Algo parecido puede decirse de Japón. Su valor estratégico como avanzadilla del bloque occidental se vio incrementado a partir de 1949 con el triunfo del comunismo en China y el estallido posterior de la Guerra de Corea. De ahí el progresivo abandono por Estados Unidos de su actitud punitiva de los primeros años, en los que la administración norteamericana llevó a cabo una profunda depuración de aquellos estamentos que habían dirigido la vida del país en los años anteriores. El emperador perdió su condición sagrada, aunque no el poder; la vieja nobleza fue abolida, se ordenó la disolución de las organizaciones nacionalistas y se sometió a procesos de depuración a 150 000 militares. Veintisiete ex altos cargos del Imperio fueron juzgados en Tokio por crímenes contra la humanidad, entre ellos, el ex primer ministro Tojo, ejecutado en 1948. Superada esta primera fase, se inició la construcción de la democracia bajo la tutela norteamericana, una democracia sui generas, sin verdadera alternancia política y marcada por el alto simbolismo de la figura del emperador como engarce entre el Japón tradicional derrotado en la guerra y el nuevo orden social y político. El diplomático liberal Yoshida Shigeru, primer ministro, con algunas intermitencias, hasta 1954, será el encargado de dirigir, en estrecha colaboración con los ocupantes, la transición del país hacia un régimen constitucional y parlamentario, en el que, tras diversos avatares, el Partido Liberal Demócrata ejercerá un poder casi monopolístico. La promulgación de la Constitución en 1946 y la firma en 1951 del tratado de San Francisco, que devolverá a Japón la plena soberanía, serán los principales hitos del proceso de normalización política del país, que, como en el caso alemán, se verá favorecido por el rápido despegue de su economía. Una conjunción de factores favorables, algunos derivados de su derrota en la Guerra Mundial, como la desmilitarización o la reforma agraria de la posguerra, consiguió hacer de Japón, veinte años después de su capitulación ante los aliados, la tercera potencia económica del mundo.

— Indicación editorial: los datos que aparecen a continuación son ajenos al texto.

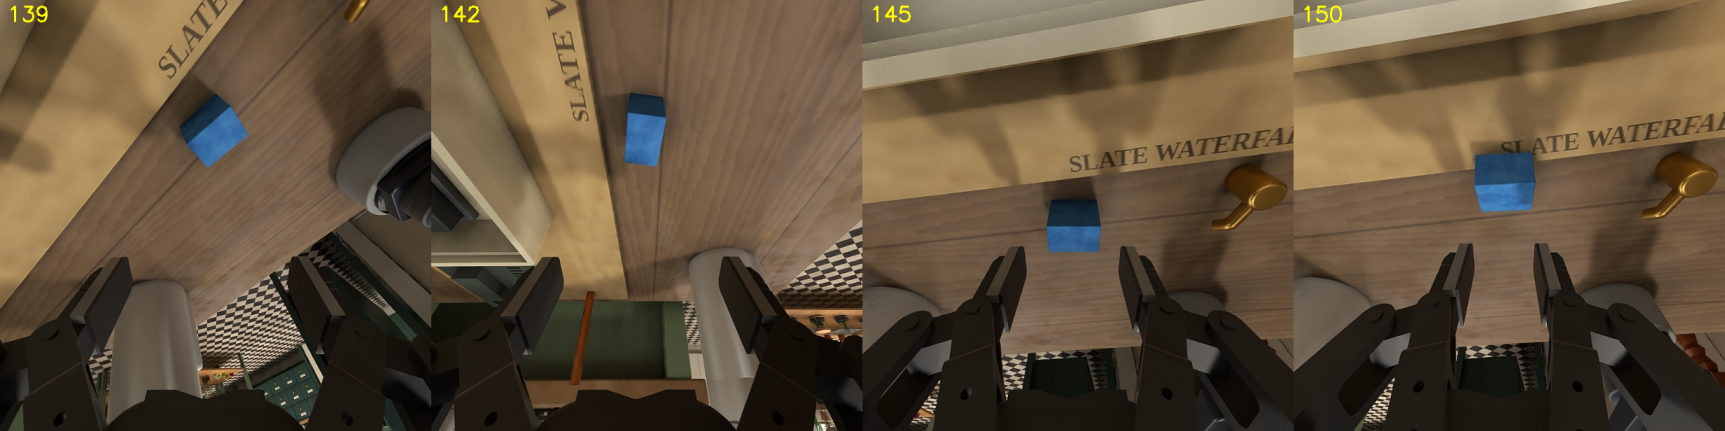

El fin de la Segunda Guerra Mundial alteró también profundamente la política interior de los antiguos aliados occidentales. Si la derrota del nazismo en la guerra contribuyó a reforzar y ampliar la democracia mediante la generalización del sufragio femenino y la construcción del Estado de bienestar, la Guerra Fría tuvo a veces un efecto restrictivo sobre las libertades, sin olvidar que algunos de estos países Francia, Gran Bretaña, Holanda y Bélgica se verían inmersos en procesos descolonizadores con graves repercusiones en la metrópoli. En Francia, desde el comienzo de la Liberación en 1944 hasta la salida de los comunistas del gobierno tres años después, la política nacional estuvo presidida por la depuración del colaboracionismo su principal exponente fue el general Pétain, cuya condena a muerte se conmutó por cadena perpetua, el problema colonial y la constitución de un nuevo régimen político, pues nadie se planteaba la posibilidad de volver a la desprestigiado III República.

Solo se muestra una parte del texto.